Allo stesso modo, non è neppure così strano che una paladina dell’ambientalismo sia abortista, dato che l’ideologia green e quella pro choice vanno d’amore e d’accordo; non solo perché sono ambedue facce – culturalmente e politicamente parlando – del progressismo, ma anche perché spesso – e da ben prima della Thunberg, se è per quello – sono gli stessi ambientalisti a tifare per l’aborto, nell’ambito di quello che risulta essere un generale contrasto alla natalità, che passa attraverso l’idea secondo cui sulla Terra siamo troppi e, quindi, più aborti uguale più sostenibilità ambientale.
Basti pensare, tanto per fare un esempio, a «World Scientists’ Warning of a Climate Emergency», un articolo apparso nel gennaio 2020 su BioScience, testata scientifica che vanta come editore nientemeno che la Oxford University Press.

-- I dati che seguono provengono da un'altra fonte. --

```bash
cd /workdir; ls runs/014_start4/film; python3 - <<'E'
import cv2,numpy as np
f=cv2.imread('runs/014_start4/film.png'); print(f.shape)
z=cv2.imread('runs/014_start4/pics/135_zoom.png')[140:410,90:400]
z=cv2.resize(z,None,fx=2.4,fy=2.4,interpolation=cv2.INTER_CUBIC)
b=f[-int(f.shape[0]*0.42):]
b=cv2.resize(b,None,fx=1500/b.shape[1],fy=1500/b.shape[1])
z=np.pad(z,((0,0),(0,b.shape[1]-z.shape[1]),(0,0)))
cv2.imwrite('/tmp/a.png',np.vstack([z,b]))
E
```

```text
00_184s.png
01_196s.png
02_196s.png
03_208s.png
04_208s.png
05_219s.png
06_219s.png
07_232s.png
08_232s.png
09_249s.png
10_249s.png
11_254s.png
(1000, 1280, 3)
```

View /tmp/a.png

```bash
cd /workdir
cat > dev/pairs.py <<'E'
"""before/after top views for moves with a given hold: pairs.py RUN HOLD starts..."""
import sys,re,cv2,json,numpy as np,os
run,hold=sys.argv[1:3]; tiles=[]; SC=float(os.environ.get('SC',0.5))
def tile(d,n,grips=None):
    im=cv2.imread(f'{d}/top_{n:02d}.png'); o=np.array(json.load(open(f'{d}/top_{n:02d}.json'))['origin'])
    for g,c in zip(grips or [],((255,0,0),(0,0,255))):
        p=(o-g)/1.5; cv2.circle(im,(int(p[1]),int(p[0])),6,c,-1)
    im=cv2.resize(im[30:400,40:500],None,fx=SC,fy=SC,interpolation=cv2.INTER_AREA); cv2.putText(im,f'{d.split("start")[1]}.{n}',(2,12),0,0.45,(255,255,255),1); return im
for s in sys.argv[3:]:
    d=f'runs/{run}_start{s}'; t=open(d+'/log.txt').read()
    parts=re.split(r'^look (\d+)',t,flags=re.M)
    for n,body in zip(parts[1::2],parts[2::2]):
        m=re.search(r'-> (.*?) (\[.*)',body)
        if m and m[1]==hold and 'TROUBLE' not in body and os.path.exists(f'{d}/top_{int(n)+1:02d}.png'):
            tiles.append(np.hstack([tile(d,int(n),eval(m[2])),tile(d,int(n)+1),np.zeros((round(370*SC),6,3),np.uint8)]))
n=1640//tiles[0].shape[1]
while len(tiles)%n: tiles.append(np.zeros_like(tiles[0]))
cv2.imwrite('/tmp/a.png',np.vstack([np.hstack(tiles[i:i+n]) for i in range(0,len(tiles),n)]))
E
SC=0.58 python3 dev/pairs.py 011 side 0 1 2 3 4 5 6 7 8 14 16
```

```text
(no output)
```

Ebbene, in quell’articolo gli autori – William J. Ripple, Christopher Wolf, Thomas M. Newsome, Phoebe Barnard e William R. Moomaw – affermano che, per salvare il pianeta e «il destino dell’umanità […] la popolazione mondiale deve essere stabilizzata e, idealmente, gradualmente ridotta». Analogamente, la scrittrice femminista tedesca Verena Brunschweiger ha esortato i tedeschi a non avere più figli per salvare il pianeta; in un’intervista rilasciata a Neue Osnabrücker Zeitung, ha sostenuto che «siamo sull’orlo del collasso ecologico» e che l’unica soluzione è «rinunciare a riprodursi».
Nel novembre 2019, invece, a fare notizia erano stati dei cartelloni apparsi a Londra contenenti un invito molto chiaro: «Immagina una città meno affollata, fai la tua parte… sterilizzati!». Tutto questo per dire che l’abortismo di Greta Thunberg fa notizia, certo, ma fino ad un certo punto. Ciò che invece deve preoccupare è il seguito – che è planetario, come noto – della giovane. L’appoggio ufficiale della celebre ragazza alla causa abortista regala quindi al fronte pro choice un contributo non indifferente, che non deve certo scoraggiare i pro life ma, al contrario, renderli consapevoli di quanto vasta ed epocale sia, oggi più che mai, la battagli a difesa del concepito.